Nelle vite dei “padri del deserto” si racconta di un monaco che, a forza di digiunare, si era fatto fama di asceta; ma temendo di cadere in superbia, decise di chiedere consiglio a un monaco ritenuto santo.
Lo trovò che stava pregando e impagliando cesti: così sedette accanto a lui e gli espose i suoi dubbi, aspettando che terminasse le orazioni per avere la risposta.
Ma l’attesa si prolungò così tanto che decise di interrompere il silenzio e disse: “Abba, beneditemi, perché devo andare”. L’altro gli rispose: “Hai educato la tua bocca a non nutrirsi, ma non le tue orecchie.
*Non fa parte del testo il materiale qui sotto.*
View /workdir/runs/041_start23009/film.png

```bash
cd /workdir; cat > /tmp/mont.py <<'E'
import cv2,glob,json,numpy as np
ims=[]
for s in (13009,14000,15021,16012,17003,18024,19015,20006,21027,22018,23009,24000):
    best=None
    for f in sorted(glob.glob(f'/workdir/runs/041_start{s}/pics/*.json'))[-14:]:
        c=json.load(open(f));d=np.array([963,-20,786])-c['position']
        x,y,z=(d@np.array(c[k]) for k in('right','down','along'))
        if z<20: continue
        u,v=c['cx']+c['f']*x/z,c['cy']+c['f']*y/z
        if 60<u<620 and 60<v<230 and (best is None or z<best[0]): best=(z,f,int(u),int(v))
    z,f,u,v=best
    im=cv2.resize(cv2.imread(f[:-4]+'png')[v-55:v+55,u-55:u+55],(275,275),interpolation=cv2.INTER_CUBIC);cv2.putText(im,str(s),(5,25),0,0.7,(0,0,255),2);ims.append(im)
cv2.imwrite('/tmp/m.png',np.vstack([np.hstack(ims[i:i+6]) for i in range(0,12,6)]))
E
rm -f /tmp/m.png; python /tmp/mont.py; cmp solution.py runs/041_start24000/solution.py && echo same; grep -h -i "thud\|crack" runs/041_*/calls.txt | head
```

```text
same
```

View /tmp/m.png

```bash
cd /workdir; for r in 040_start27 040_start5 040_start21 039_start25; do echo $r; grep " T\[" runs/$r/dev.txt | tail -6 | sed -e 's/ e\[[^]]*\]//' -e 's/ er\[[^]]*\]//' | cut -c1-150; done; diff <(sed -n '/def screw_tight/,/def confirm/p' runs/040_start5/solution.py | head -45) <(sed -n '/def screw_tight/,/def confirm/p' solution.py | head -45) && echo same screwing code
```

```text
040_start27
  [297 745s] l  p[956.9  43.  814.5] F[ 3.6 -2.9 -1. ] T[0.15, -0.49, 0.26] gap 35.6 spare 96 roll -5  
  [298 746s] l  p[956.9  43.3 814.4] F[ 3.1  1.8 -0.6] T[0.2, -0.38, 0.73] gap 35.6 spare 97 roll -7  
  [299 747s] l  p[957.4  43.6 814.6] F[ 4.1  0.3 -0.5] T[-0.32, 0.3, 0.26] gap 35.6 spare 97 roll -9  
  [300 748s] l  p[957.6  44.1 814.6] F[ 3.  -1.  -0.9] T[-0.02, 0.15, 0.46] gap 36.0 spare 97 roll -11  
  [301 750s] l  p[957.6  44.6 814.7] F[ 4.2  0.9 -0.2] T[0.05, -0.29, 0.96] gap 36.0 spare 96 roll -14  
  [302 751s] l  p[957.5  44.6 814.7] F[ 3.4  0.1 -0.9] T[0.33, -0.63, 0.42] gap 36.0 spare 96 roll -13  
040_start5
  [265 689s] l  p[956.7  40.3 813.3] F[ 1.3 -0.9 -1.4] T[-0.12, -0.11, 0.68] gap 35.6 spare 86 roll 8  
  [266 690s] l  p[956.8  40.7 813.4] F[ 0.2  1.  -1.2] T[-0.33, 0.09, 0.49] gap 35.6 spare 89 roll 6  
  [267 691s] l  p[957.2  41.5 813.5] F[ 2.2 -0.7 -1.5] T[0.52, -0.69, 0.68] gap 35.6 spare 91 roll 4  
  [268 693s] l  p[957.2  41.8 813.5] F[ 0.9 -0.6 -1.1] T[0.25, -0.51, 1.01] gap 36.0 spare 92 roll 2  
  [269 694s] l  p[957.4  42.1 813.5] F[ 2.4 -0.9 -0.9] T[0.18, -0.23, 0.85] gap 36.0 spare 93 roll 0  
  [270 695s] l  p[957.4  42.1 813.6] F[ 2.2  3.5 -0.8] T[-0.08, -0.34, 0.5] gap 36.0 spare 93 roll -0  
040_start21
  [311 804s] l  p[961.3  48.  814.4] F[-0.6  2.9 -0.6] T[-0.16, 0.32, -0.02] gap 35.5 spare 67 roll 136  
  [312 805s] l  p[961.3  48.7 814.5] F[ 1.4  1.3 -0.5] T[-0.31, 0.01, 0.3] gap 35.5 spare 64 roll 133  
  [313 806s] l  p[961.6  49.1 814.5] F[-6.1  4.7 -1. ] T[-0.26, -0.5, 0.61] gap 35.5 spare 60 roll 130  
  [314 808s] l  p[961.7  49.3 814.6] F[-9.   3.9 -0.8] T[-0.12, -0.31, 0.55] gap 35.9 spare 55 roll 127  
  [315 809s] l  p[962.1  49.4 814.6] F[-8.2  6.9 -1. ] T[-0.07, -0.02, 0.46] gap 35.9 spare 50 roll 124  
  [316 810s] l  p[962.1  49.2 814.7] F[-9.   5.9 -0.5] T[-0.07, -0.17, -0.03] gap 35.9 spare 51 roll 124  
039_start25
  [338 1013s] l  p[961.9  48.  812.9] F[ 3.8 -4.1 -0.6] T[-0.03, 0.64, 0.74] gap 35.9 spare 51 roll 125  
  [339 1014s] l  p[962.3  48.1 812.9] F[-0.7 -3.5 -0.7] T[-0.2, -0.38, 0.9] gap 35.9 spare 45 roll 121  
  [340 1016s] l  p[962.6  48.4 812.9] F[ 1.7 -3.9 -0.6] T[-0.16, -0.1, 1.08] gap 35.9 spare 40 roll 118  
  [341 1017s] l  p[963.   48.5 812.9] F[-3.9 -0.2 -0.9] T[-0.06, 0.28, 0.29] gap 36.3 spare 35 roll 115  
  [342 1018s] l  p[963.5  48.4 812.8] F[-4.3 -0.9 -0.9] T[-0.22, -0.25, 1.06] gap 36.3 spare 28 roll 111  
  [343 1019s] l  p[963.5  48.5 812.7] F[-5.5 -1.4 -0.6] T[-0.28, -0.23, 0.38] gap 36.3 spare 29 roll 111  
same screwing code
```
Va’ e impara a far digiunare anche l’udito, custodendo il silenzio”.
Mi è venuto in mente questo “apoftegma” ascoltando un tale che davanti a un gruppo di persone, si vantava di aver vinto la dipendenza dal gioco che l’aveva rovinato: “Sono riuscito a uscire dal vizio grazie alla mia forza di volontà, perché volere è potere!”.
Ma un altro dei presenti, suo compagno di avventure (e di vizi), gli fece notare: “Guarda che tu non sei uscito dalla dipendenza, ma l’hai solo cambiata. È vero che non giochi più alle macchinette, ma è altrettanto vero che ora stai attaccato tutto il giorno allo smartphone”. Perché una delle astuzie del vizio è che sa riciclarsi così bene, da riuscire a sembrare una virtù.